With the 1:16 prescale, you should have an output pulse at 244Hz (4mhz / 4 / 16 / 256 ), if my math is correct. And your portb.7 high pulse will only be 1us, maybe 2us. Disable the prescale, and you should get 3906.25Hz on the fast pin and if you rewrite the code to include the slow pin, you should get a bit slower than 1hz on the slow pin (just for testing of course). The way to speed this up is to preload tmr0 with a higher number to get the overflow interrupt to kick in faster. Problem with this is that once you get up to a certain point, you won't have enough left over cycles between interrupts to do anything useful, except jump and resume into and out of the interrupt routine. And I'm talking about using the Instant Interrupts method, not the PBP On Interrupt method. With the PBP On Interrupt method, you use even more cycles due to overhead when using PBP.

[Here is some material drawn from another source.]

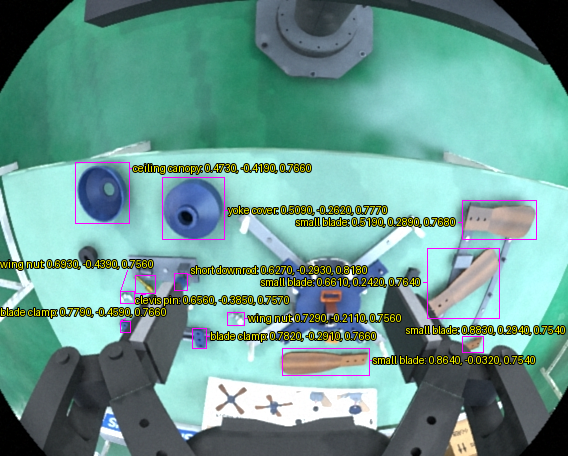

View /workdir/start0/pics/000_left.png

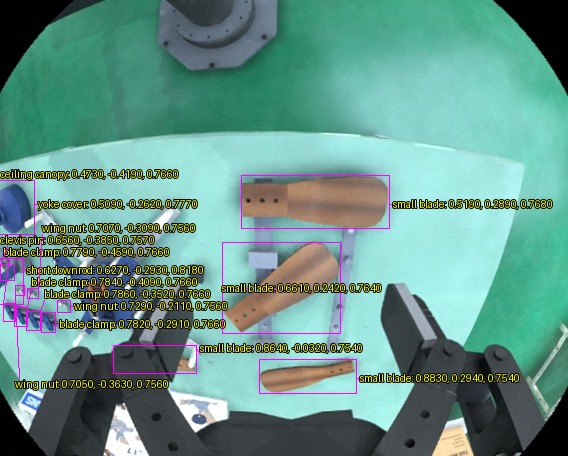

And the tmr0=2 to correct for missed cycles? That won't correct for missed cycles, all that will do is reset tmr0 back to '2'. That 'missed cycle correction' is only used when you are preloading tmr0. So, say you want to preload tmr0 with 100, you'd actually load it with 102 since tmr0 will stop for a couple of cycles while it's being reloaded.
If you're looking to update at 60hz to provide a visually pleasing effect, so you won't see a flicker, I really wouldn't worry about that until you get below about 30hz. When I'm messing with LEDs, I (or anybody I show my projects to or whatever it is I'm working on) can't really see a flicker down to about 25hz, and only then if I look at the LEDs at certain angles.
But if you're hellbent on getting this to work (and I think it can work), you've got to get a fast PIC (40Mhz would be optimal, but the '648 is limited to around 20Mhz, might be fast enough, I'm just thinking an 18F series @ 40Mhz would give you the extra muscle to get the job done better and leave you more room to play with), make your code tight, and one the thing that'll help you out a bunch is to download and make use of those 'Instant Interrupts'. PBP's On Interrupt could be used to get the code working and debugged, then you could switch over to the other interrupt method, but I think you'd be better off with the Instant Interrupt's from the beginning.